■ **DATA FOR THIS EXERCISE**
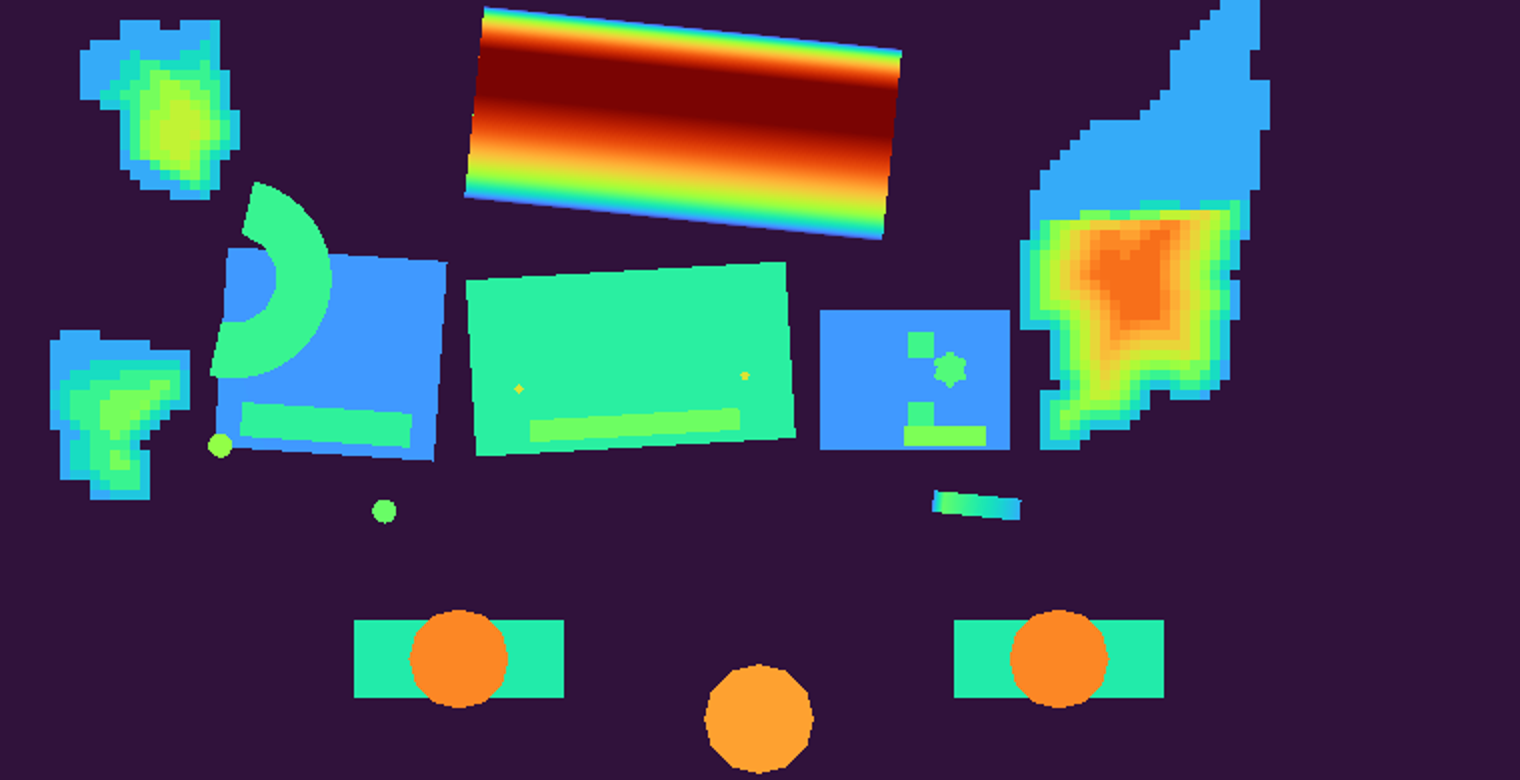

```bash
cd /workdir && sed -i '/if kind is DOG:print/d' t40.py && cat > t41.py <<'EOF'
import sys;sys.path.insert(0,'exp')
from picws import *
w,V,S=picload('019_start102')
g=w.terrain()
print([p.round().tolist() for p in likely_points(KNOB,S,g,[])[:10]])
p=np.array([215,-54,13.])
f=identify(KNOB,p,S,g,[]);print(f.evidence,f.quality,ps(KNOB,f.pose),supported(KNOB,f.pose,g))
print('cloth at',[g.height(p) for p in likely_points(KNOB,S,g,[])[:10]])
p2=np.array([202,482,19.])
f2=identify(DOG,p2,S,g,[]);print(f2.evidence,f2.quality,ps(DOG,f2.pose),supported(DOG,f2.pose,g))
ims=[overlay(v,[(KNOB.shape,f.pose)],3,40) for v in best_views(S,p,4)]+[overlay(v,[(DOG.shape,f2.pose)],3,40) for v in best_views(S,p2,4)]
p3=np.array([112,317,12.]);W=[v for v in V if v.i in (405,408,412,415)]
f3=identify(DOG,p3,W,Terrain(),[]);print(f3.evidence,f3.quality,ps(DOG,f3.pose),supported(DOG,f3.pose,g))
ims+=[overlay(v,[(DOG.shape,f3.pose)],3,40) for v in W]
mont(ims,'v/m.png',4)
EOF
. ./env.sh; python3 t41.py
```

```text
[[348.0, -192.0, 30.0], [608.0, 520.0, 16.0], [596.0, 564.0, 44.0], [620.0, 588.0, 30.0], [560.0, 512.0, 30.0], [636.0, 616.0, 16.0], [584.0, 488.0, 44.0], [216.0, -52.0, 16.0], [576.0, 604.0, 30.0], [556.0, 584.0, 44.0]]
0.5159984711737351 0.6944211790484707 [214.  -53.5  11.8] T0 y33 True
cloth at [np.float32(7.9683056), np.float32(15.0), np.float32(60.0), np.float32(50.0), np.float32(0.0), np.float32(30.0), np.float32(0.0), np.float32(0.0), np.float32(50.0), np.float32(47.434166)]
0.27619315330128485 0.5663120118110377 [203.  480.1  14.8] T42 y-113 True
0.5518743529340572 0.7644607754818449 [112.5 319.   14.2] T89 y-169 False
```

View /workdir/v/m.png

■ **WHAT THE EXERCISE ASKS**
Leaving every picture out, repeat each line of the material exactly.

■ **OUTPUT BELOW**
```bash
cd /workdir && sed -i '/if kind is DOG:print/d' t40.py && cat > t41.py <<'EOF'
import sys;sys.path.insert(0,'exp')
from picws import *
w,V,S=picload('019_start102')
g=w.terrain()
print([p.round().tolist() for p in likely_points(KNOB,S,g,[])[:10]])
p=np.array([215,-54,13.])
f=identify(KNOB,p,S,g,[]);print(f.evidence,f.quality,ps(KNOB,f.pose),supported(KNOB,f.pose,g))
print('cloth at',[g.height(p) for p in likely_points(KNOB,S,g,[])[:10]])
p2=np.array([202,482,19.])
f2=identify(DOG,p2,S,g,[]);print(f2.evidence,f2.quality,ps(DOG,f2.pose),supported(DOG,f2.pose,g))
ims=[overlay(v,[(KNOB.shape,f.pose)],3,40) for v in best_views(S,p,4)]+[overlay(v,[(DOG.shape,f2.pose)],3,40) for v in best_views(S,p2,4)]
p3=np.array([112,317,12.]);W=[v for v in V if v.i in (405,408,412,415)]
f3=identify(DOG,p3,W,Terrain(),[]);print(f3.evidence,f3.quality,ps(DOG,f3.pose),supported(DOG,f3.pose,g))
ims+=[overlay(v,[(DOG.shape,f3.pose)],3,40) for v in W]
mont(ims,'v/m.png',4)
EOF
. ./env.sh; python3 t41.py
```

```text
[[348.0, -192.0, 30.0], [608.0, 520.0, 16.0], [596.0, 564.0, 44.0], [620.0, 588.0, 30.0], [560.0, 512.0, 30.0], [636.0, 616.0, 16.0], [584.0, 488.0, 44.0], [216.0, -52.0, 16.0], [576.0, 604.0, 30.0], [556.0, 584.0, 44.0]]
0.5159984711737351 0.6944211790484707 [214.  -53.5  11.8] T0 y33 True
cloth at [np.float32(7.9683056), np.float32(15.0), np.float32(60.0), np.float32(50.0), np.float32(0.0), np.float32(30.0), np.float32(0.0), np.float32(0.0), np.float32(50.0), np.float32(47.434166)]
0.27619315330128485 0.5663120118110377 [203.  480.1  14.8] T42 y-113 True
0.5518743529340572 0.7644607754818449 [112.5 319.   14.2] T89 y-169 False
```

View /workdir/v/m.png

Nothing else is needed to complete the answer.